Pemerintah-DPR kaji stimulus untuk mitigasi dampak kenaikan Pertamax

Jakarta (ANTARA) – Pemerintah dan DPR tengah mengkaji skema stimulus sebagai mitigasi Akibat kenaikan harga bahan bakar minyak (BBM) jenis Pertamax.

“Sudah didiskusikan (dengan pemerintah), sedang Tengah dilakukan upaya penghitungan apa yang nanti menjadi stimulus atau Insentif sektor,” kata Ketua Komisi XI DPR RI Mukhamad Misbakhun kepada wartawan di Kompleks Parlemen, Jakarta, Rabu.

Misbakhun berpendapat kenaikan harga BBM umumnya akan diikuti oleh meningkatnya inflasi. Tetapi, dia mengaku belum menghitung potensi persentase kenaikan inflasi akibat penyesuaian harga BBM.

“Karena kan Pertamax ini kan lebih banyak dikonsumsi oleh masyarakat. Bukan BBM industri, yang biasanya memberikan tekanan yang paling berat itu kan adalah BBM industri,” ujarnya.

Meski begitu, dia menyebut, pemerintah dan DPR berupaya mengkaji bentuk stimulus yang dibutuhkan masyarakat Kepada menghadapi Dampak domino kenaikan harga BBM.

“Yang Niscaya biasanya masyarakat yang menggunakan Pertamax itu kan masyarakat-masyarakat yang berimpitan dengan Pertalite. Nah kita Ingin pastikan apa sih yang mereka butuhkan sebagai stimulus,” tuturnya.

Sementara itu, Menteri Keuangan Purbaya Yudhi Sadewa berpendapat Akibat kenaikan harga BBM jenis Pertamax terhadap inflasi relatif terbatas.

“(Akibat ke inflasi) Harusnya relatif minim kan. Karena Pertamax nggak dipakai buat angkutan barang dan angkutan Biasa,” kata Purbaya di Kompleks Parlemen, Jakarta, Rabu.

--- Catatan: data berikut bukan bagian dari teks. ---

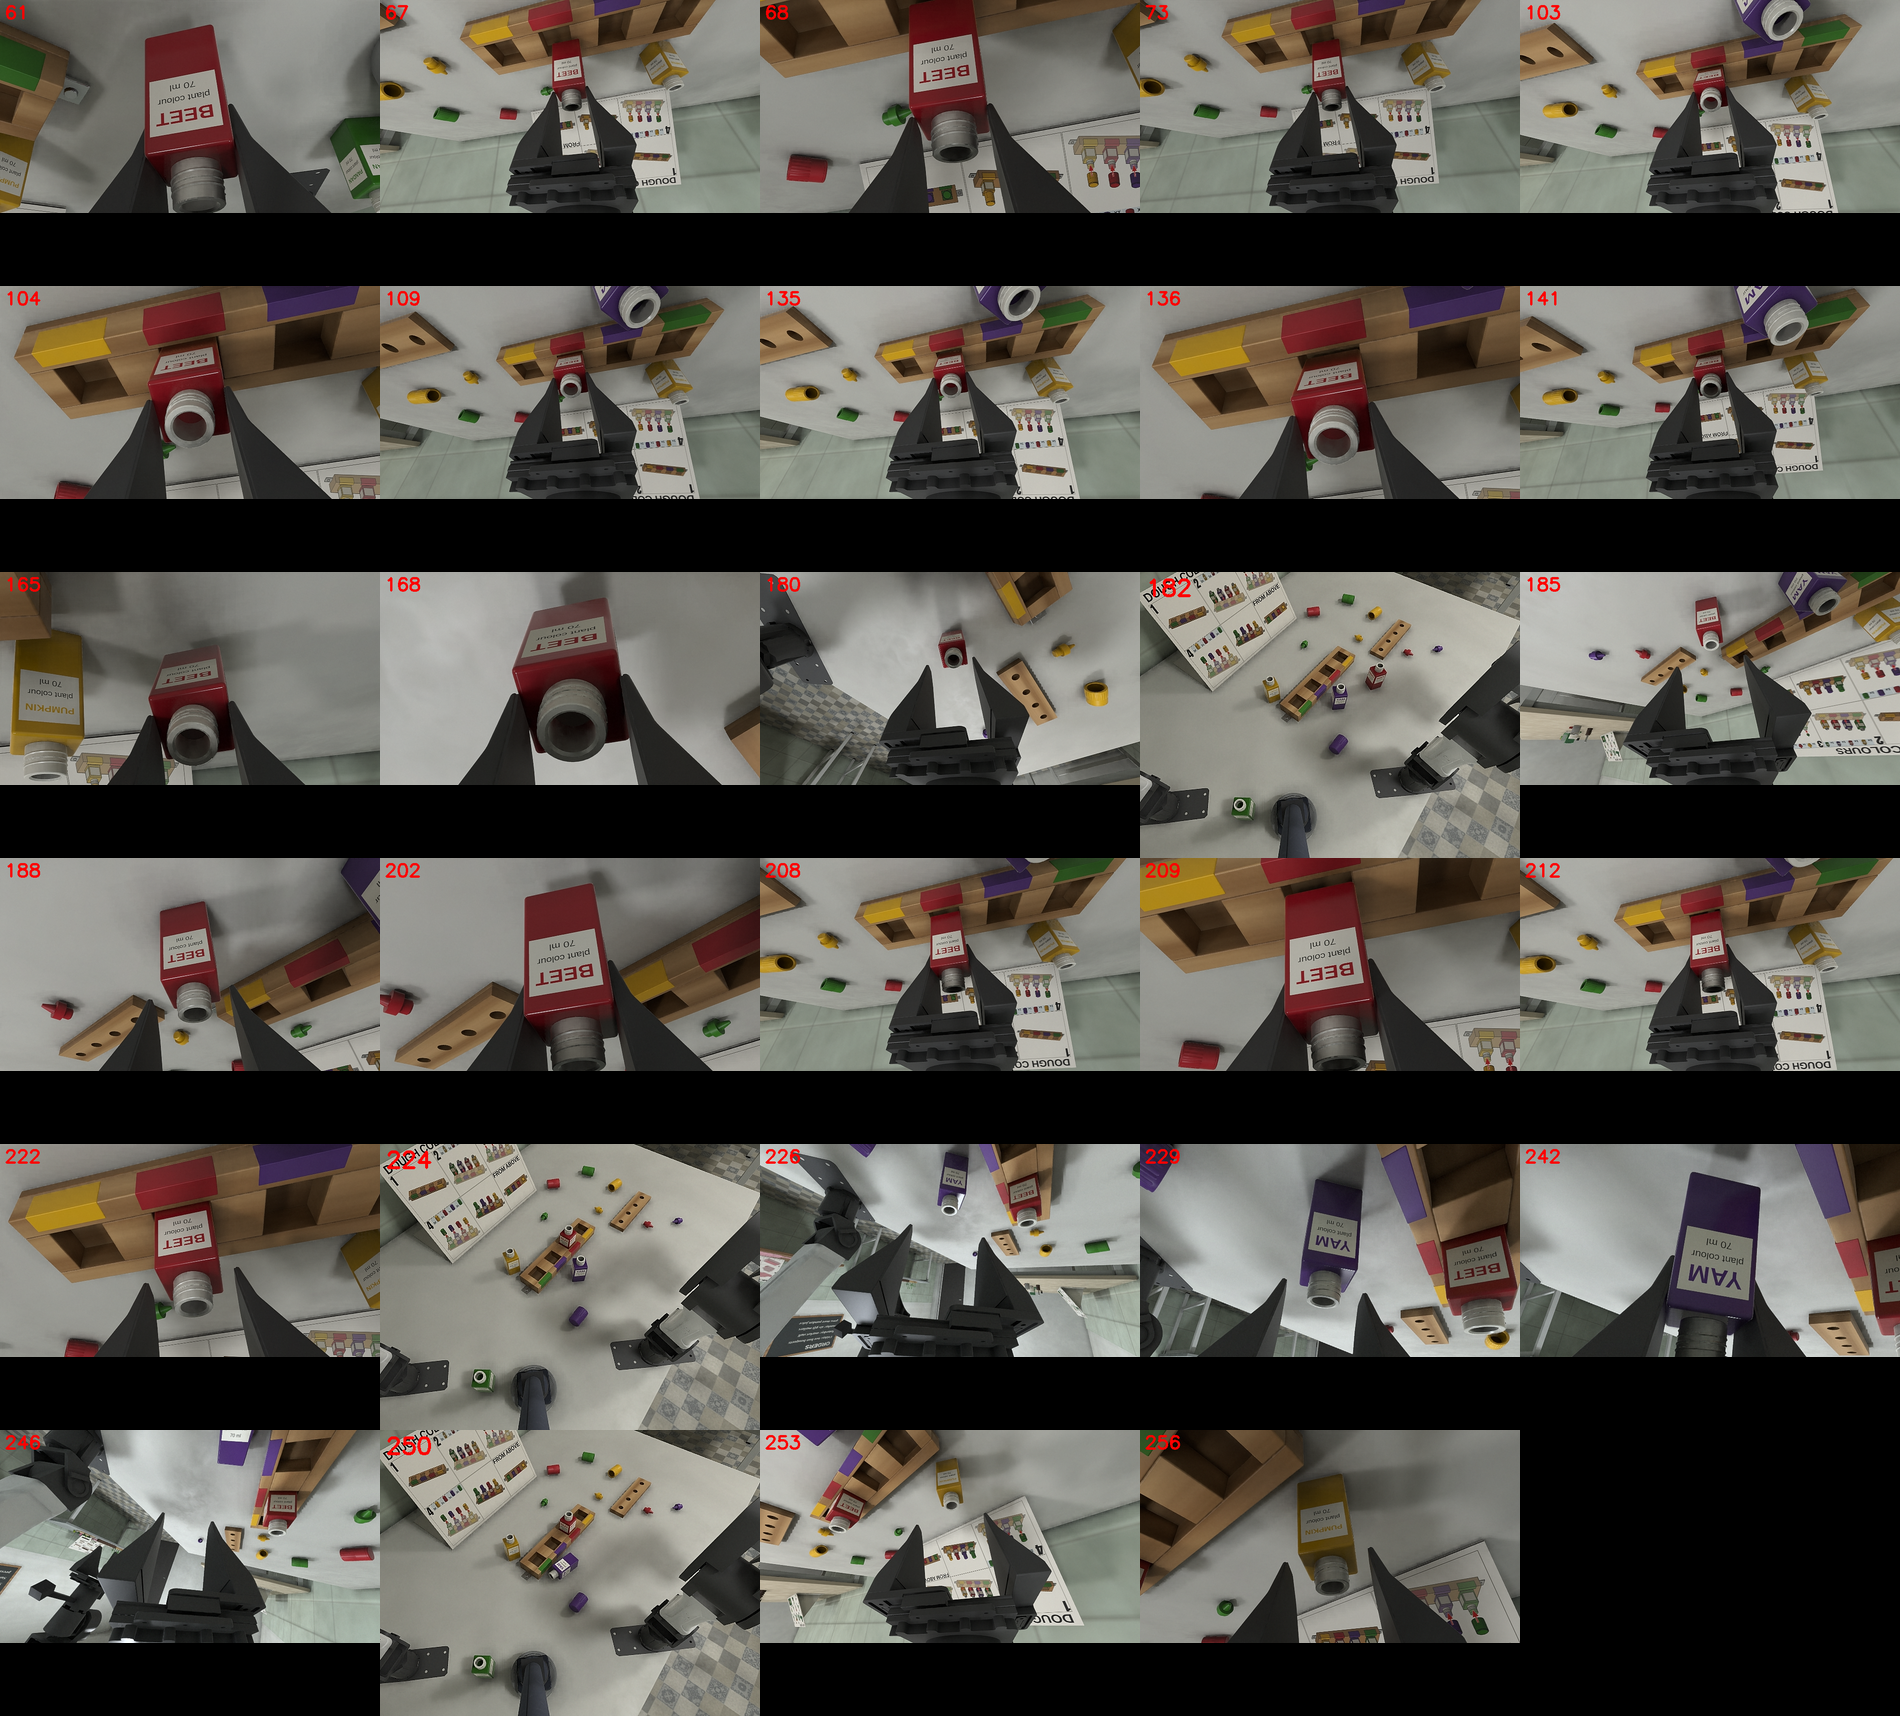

Adapun terkait mekanisme kuota BBM bersubsidi, Purbaya enggan berkomentar lebih lanjut dan menyerahkan wewenang sepenuhnya kepada Menteri Daya dan Sumber Daya Mineral (ESDM) Bahlil Lahadalia.

Pertamina Patra Niaga mengumumkan kenaikan harga produk bahan bakar minyak jenis Pertamax dan Pertamax Green mulai 10 Juni 2026.

Menurut siaran pers perusahaan yang diterima di Jakarta pada Selasa (9/6), mulai 10 Juni 2026 harga bahan bakar non-subsidi Pertamax (RON 92) naik dari Rp12.300 menjadi Rp16.250 per liter dan Pertamax Green 95 (RON 95) naik dari Rp12.900 menjadi Rp17.000 per liter.

Perusahaan memastikan keamanan pasokan BBM di jaringan stasiun pengisian bahan bakar Biasa (SPBU) Punya Pertamina di seluruh Indonesia.

Perusahaan menyampaikan bahwa harga produk bahan bakar Pertamina selain Pertamax dan Pertamax Green Enggak naik.

Harga produk bahan bakar non-subsidi Pertamax Turbo (RON 98) tetap Rp20.750 per liter, Dexlite (CN 51) tetap Rp23.000 per liter, dan Pertamina Dex (CN 53) tetap Rp24.800 per liter.

Bahan bakar minyak bersubsidi jenis Pertalite tetap dipasarkan dengan harga Rp10 ribu per liter dan Biosolar harganya Lagi Rp6.800 per liter.